Saturday, November 4, 2017

A Centennial Collection of Lipatti Recordings

Regular readers should know by now that I have been writing at some length about archival recordings of performances by pianist Sviatoslav Richter, including two major collections compiled by the Profil label, one devoted entirely to Franz Schubert and the other to Ludwig van Beethoven. It turns out that Profil had a very busy summer, since 2017 marked the centenary of the birth of Romanian pianist Dinu Lipatti; and next month will mark the 67th anniversary of his tragic death at the age of 33, due to the onset of Hodgkin’s disease. As a result, this past July Profil released a twelve-CD 100th Anniversary Edition collection, which, even in the face of some serious technical flaws, deserves serious attention.

courtesy of Naxos of America

The good news is that the technical flaws come early in the chronology of this collection. The bad news is that they affect several chamber music performances in which Lipatti’s partners are as important as Lipatti himself. The result is that the attentive listener needs to accept the noise for what it is and keep perception focused on the signal. This effort is most rewarded when listening to the CD (the third in the set) that is devoted entirely to the music of Lipatti’s fellow Romanian, George Enescu. The disc includes performances of two of the violin sonatas, Opus 6 (the second) in F minor and Opus 25 (the third) in A minor. The violinist is Enescu himself, and those unfamiliar with either of these sonatas are likely to find themselves riveted by the intense expressiveness that both players bring to the music.
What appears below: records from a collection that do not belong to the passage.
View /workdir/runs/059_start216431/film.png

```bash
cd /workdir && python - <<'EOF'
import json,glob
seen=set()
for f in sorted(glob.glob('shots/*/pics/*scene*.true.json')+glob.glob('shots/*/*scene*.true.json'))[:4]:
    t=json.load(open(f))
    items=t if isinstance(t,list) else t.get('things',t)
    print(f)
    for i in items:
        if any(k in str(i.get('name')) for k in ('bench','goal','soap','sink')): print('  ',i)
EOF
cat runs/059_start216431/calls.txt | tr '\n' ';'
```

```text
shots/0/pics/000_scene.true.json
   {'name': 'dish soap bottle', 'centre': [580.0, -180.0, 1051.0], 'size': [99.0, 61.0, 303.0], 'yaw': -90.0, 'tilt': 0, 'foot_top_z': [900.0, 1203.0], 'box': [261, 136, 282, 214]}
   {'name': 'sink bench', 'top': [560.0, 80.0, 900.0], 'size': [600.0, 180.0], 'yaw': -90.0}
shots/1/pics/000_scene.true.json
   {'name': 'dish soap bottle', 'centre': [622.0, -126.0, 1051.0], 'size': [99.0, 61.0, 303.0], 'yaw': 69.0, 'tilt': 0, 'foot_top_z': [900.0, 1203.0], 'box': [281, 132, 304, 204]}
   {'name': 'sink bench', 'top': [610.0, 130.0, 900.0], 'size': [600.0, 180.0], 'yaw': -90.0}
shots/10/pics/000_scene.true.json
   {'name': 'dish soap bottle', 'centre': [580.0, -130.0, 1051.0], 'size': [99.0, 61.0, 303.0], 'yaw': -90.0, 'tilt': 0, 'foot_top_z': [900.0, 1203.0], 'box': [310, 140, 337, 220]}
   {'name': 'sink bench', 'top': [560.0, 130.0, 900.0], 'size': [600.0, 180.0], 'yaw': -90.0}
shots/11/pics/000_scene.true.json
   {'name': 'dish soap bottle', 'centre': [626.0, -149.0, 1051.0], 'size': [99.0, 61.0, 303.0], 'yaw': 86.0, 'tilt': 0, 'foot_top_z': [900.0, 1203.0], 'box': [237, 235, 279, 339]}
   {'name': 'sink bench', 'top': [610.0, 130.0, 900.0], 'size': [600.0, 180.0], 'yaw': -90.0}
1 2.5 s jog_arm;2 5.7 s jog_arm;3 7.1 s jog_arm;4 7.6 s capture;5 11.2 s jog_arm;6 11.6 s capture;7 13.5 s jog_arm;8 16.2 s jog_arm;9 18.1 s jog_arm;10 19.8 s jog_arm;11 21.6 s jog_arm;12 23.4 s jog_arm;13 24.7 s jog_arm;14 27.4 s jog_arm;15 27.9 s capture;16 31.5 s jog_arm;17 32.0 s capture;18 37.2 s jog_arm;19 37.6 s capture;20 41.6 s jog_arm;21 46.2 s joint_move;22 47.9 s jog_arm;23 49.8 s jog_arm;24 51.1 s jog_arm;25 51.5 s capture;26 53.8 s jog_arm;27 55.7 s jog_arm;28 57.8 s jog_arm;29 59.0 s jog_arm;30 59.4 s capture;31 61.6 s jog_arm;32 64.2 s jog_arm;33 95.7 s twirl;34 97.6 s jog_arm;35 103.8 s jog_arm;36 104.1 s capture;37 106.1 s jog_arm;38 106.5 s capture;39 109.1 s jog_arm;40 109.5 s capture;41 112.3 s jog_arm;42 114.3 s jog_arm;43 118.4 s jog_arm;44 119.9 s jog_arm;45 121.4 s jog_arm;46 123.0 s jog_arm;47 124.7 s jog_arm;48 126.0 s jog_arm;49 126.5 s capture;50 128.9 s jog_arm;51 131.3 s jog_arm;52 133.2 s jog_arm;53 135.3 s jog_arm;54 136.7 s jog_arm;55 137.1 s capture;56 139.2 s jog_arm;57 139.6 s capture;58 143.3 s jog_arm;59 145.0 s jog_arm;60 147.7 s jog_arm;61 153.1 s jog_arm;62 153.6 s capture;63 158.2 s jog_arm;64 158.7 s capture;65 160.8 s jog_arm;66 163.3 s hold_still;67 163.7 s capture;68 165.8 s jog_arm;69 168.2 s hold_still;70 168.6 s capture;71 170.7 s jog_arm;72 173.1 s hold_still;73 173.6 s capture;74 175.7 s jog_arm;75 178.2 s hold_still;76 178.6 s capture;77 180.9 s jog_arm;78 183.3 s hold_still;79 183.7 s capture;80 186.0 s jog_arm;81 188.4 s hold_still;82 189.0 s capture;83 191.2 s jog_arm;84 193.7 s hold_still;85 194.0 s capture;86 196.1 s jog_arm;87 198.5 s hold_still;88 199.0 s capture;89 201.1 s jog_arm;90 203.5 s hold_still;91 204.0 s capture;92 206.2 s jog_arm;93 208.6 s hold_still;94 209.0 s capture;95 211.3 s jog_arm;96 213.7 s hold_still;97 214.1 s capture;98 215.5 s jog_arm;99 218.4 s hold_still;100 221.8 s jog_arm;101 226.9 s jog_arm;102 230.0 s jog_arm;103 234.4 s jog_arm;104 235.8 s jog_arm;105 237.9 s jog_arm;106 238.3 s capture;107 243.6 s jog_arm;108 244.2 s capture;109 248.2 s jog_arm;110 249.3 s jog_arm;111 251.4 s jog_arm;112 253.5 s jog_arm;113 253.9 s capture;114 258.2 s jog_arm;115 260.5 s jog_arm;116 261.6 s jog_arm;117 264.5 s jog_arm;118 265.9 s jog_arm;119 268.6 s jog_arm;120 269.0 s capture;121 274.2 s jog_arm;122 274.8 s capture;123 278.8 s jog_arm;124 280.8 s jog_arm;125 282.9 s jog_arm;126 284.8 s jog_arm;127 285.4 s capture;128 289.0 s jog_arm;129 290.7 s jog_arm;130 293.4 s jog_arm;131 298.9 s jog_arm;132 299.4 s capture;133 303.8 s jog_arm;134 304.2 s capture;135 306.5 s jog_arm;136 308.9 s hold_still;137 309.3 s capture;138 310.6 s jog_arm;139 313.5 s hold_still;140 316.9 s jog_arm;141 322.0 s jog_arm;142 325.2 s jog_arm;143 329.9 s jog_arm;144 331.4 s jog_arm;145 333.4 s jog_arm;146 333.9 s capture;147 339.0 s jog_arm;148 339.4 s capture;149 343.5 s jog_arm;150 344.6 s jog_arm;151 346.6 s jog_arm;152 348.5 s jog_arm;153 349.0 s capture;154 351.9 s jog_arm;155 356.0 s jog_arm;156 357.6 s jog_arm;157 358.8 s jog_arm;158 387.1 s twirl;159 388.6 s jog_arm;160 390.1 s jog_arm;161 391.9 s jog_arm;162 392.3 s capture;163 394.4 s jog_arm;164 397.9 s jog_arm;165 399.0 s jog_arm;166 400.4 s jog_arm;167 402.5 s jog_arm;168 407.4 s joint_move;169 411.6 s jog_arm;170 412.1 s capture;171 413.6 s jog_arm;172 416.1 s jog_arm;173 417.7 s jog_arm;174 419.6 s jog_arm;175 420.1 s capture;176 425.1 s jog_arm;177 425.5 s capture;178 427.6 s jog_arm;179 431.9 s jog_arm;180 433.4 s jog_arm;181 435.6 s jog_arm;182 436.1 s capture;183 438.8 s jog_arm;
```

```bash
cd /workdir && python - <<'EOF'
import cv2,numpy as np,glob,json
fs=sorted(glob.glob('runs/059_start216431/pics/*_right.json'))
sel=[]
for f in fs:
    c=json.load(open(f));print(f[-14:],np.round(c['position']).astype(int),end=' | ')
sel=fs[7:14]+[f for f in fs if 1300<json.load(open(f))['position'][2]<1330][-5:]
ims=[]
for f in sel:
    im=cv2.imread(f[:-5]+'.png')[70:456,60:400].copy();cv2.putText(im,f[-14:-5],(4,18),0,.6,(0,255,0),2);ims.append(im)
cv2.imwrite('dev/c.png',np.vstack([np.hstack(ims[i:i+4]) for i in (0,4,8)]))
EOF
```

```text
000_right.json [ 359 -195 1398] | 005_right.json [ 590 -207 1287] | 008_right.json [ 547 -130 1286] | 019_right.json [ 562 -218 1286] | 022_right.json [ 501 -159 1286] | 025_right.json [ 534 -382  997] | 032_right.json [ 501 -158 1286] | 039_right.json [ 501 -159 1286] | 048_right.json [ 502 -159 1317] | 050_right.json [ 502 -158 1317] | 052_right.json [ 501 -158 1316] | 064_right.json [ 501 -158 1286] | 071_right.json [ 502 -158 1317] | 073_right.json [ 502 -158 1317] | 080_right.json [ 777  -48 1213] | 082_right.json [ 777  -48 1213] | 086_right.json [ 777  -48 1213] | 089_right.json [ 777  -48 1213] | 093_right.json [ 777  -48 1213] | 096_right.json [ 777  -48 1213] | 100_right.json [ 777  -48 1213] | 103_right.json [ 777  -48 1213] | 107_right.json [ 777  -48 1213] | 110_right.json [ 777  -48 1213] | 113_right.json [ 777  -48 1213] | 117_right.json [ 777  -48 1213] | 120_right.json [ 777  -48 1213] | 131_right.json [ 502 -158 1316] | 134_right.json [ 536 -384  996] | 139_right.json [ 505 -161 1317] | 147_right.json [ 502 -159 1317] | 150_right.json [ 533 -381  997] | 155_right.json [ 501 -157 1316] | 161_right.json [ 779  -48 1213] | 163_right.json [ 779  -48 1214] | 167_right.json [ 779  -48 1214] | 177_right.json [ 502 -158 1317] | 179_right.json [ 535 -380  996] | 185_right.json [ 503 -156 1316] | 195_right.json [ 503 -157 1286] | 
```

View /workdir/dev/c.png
Less persuasive are the tracks on the first CD that present duo piano compositions by Johannes Brahms that bring Lipatti together with Nadia Boulanger. These include eight of the Opus 39 waltzes (played in an order that has nothing to do with how Brahms published them) and all eighteen of the Opus 52 “Liebeslieder” waltzes played in their published order with a repeat of the first waltz tacked on at the end for good measure. The vocal quartet on these tracks consists of soprano Irene Kedroff, alto Marie-Blanche de Polignac, tenor Paul Derenne, and bass Doda Conrad.

There are also some impressive concertante performances with significant conductors and ensembles. These include Ernest Ansermet (Orchestre de la Suisse Romande), Eduard van Beinum (Royal Concertgebouw Orchestra), Paul Sacher (Southwest German Radio Symphony Orchestra), and Herbert von Karajan (both the Philharmonia Orchestra and the Lucerne Festival Orchestra). Particularly interesting is Lipatti’s performance of his own Opus 3 concertino, once with Hans von Benda and the Berlin Philharmonic Chamber Ensemble in 1943 and again in 1948 for a recording on which neither conductor nor orchestra are identified.

Where Lipatti excels the most, however, is in his solo performances of the piano music of Frédéric Chopin. Unlike so many pianists, Lipatti knows how to give expressive readings of Chopin compositions without descending into off-the-wall departures from the marks on the paper. He shares with Richter attaching the highest priority to providing clarity of execution to the attentive listener. This provides the best possible approach to getting some sense of what Chopin had in mind, rather than how subsequent interpreters would use his music as a platform for their own personal display. This includes a thoroughly satisfying account of all thirteen published waltzes, along with the first (in E minor) of the waltzes that were published posthumously.